姚公子重新坐回了椅子上,又听郁五叔揭伤疤似的说道:“这不是很明显的事情吗,我就是看你在这儿着急上火的给你去去火呢,你想想,白小三又不在,你发牢sao也没人理啊是不?如今知道五叔是个好心的人了吧?”
听着这一个大言不惭,姚公子抽了抽嘴角,道:“我真是谢谢你了。”
“不用不用,以后记得五叔的好就行,”郁言摆了摆手,而他两人的一番说学逗唱倒是把认真读书的郁桂舟和发呆的施越东给逗笑了。
“郁兄,施兄,你们两没事吧?”姚未其实想问的是有没有好些。
郁桂舟哪能不懂他暗藏的意思,笑道:“多谢姚兄一番为在下着想的心思,如今好多了,”他看着施越东:“得之我幸,失之我命,对吧施兄?”
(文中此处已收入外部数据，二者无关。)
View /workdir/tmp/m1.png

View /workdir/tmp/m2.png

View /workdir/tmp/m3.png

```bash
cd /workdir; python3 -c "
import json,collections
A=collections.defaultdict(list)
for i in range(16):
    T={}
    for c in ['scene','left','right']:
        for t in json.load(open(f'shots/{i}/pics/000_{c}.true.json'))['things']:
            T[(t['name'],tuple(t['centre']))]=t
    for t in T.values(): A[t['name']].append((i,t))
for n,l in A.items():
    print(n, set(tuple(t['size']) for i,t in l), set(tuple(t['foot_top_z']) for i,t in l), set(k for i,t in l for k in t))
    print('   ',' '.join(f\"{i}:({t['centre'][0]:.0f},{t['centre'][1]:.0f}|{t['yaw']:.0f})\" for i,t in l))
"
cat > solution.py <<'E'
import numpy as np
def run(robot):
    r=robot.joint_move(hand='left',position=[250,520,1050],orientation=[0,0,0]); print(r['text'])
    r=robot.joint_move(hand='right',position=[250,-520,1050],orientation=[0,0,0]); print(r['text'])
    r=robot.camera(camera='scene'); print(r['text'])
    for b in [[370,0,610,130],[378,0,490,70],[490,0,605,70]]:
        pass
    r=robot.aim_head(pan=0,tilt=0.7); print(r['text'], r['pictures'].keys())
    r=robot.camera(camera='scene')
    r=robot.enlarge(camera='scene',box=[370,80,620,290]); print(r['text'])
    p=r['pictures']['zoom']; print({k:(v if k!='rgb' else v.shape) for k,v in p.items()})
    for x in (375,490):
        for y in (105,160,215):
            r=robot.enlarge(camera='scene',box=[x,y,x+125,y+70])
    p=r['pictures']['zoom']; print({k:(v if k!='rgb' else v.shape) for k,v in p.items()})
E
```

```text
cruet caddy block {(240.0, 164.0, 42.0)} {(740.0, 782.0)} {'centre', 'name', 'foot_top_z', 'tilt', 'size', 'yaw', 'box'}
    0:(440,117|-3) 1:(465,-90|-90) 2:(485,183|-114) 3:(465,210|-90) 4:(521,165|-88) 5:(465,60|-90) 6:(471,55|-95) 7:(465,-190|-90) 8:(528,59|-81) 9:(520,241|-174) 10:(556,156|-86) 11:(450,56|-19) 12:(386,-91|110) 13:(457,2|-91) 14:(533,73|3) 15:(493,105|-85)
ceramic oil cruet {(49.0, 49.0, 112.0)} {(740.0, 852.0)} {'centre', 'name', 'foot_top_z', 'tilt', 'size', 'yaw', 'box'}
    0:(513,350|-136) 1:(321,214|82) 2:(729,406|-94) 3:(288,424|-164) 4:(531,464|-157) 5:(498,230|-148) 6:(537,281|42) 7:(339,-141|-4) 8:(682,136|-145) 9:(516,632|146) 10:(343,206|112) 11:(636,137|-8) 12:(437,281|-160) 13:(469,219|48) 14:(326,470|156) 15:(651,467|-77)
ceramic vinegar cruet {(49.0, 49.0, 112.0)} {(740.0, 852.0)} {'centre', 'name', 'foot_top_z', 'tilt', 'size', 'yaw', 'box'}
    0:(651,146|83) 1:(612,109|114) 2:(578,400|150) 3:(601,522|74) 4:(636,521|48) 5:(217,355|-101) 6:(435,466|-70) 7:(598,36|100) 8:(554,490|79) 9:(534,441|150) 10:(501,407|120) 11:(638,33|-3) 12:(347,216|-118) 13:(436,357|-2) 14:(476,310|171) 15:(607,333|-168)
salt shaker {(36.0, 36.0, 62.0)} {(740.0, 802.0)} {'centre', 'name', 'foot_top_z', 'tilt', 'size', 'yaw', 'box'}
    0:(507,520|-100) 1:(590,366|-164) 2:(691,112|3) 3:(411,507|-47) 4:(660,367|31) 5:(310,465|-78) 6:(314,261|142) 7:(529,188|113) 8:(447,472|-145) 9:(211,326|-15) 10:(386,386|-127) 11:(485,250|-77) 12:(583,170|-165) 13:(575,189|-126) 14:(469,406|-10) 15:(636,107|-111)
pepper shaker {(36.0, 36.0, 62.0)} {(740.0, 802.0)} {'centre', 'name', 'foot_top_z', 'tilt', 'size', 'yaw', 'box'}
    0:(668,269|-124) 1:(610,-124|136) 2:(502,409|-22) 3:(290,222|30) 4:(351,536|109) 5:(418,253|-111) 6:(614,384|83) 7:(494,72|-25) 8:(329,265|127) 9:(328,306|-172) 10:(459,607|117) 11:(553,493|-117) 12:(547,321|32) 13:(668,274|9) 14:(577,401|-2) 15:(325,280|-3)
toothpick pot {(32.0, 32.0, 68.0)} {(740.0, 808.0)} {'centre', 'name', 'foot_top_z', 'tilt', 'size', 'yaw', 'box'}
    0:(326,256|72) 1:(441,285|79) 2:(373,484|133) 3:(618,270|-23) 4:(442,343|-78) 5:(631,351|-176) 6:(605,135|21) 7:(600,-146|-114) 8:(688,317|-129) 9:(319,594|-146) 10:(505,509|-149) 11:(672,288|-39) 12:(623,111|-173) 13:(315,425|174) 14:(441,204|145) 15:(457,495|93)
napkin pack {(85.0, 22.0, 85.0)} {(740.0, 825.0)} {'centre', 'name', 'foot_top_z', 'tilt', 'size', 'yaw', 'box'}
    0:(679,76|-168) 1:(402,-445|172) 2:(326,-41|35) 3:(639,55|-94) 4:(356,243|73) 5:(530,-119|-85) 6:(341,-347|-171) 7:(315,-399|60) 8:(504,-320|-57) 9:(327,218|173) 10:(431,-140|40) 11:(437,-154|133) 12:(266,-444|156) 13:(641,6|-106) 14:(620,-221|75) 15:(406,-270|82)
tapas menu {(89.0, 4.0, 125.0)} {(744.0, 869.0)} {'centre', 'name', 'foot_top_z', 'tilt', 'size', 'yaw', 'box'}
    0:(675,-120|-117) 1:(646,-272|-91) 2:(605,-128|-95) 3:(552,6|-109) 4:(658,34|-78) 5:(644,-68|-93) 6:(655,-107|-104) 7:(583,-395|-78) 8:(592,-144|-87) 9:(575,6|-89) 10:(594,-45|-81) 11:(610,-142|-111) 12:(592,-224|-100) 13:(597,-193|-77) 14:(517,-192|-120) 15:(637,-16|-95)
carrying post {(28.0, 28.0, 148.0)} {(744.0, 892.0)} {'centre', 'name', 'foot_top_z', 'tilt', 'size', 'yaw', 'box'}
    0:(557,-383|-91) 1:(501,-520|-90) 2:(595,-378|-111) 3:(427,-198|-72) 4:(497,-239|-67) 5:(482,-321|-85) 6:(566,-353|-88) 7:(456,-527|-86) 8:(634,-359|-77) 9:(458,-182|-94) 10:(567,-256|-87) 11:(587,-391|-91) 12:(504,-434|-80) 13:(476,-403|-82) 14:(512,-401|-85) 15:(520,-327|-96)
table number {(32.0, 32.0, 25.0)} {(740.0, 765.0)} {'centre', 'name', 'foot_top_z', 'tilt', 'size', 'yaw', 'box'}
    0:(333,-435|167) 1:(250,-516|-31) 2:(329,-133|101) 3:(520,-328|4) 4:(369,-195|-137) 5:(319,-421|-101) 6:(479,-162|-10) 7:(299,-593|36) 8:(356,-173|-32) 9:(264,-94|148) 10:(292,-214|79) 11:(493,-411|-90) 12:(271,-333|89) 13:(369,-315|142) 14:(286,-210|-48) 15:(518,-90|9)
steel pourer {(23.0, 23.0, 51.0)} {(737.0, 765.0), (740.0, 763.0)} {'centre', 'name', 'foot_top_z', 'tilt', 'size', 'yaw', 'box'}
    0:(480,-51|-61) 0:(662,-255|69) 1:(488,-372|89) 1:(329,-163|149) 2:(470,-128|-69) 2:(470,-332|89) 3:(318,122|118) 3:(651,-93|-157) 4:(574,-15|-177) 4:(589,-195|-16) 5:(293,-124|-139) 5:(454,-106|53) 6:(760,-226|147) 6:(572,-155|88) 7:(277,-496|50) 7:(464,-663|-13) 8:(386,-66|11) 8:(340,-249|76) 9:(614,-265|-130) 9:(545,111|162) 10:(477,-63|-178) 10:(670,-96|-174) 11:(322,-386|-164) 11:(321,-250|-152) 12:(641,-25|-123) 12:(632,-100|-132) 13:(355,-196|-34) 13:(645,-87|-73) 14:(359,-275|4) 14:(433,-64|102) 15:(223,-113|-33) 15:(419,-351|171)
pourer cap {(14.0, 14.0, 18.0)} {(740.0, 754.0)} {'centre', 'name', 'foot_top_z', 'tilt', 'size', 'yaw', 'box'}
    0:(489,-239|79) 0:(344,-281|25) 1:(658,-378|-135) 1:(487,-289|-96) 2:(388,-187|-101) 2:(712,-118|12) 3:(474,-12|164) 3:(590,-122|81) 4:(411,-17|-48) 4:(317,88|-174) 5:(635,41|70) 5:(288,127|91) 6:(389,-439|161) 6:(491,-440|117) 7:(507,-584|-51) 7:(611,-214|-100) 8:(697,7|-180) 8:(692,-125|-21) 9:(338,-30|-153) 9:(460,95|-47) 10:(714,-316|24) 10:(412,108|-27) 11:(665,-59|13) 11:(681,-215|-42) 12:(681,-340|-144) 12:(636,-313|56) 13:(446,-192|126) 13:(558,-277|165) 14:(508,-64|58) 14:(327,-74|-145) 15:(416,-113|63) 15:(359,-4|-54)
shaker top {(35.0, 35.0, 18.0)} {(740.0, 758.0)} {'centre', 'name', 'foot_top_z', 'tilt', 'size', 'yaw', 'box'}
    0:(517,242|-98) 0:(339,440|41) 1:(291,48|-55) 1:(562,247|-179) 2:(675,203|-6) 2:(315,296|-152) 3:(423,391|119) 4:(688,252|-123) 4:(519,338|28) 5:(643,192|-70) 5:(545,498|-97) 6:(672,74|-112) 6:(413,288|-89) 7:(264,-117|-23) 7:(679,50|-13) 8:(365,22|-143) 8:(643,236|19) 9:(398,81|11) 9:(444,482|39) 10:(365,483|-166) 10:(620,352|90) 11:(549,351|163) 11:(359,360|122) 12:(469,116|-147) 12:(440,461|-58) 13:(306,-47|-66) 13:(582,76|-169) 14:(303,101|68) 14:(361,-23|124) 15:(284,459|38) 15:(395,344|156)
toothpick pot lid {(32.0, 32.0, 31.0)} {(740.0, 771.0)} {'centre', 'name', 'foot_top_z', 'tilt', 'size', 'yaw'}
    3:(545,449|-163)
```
施越东怔了怔,随即浅浅抿唇:“郁兄说得对,险些着象了。”
依他们的年纪阅历,就是落榜也是情理之中的,殊不知多少白发苍苍的举人仍然活跃在考场之中,为的也不过是那几百席位中的一位而已,他们几十年如一日,而他们的人生才恰恰开始,便是失败几次又有何要紧?
一旬后,会考榜单发放。
这一日,皇城贡院外挤满了各处而来的举子、下人、百姓,贡院外水榭不通,到了放榜时辰,人群更是气氛高涨起来,唱报的大人带着两队士兵从贡院里走出,在外头告示上贴上了皇榜,随后高声唱报:“录贡生四百七十三人,会元一名,上榜贡生于下旬五日入朝上殿,不得有误,违者剥夺贡生资格。”
而后,唱报大人离去,等候许久的学子们一下围拢了上去,随机,人群里不断爆发出一阵:
“柳沿岸是谁?”
“这位会元是谁?”
“通州府柳沿岸,这位举子是谁?”
在不断问询柳沿岸的时候,在人群一侧的小角落,有人一下叫了起来:“柳沿岸,柳会元在这里,在这里!”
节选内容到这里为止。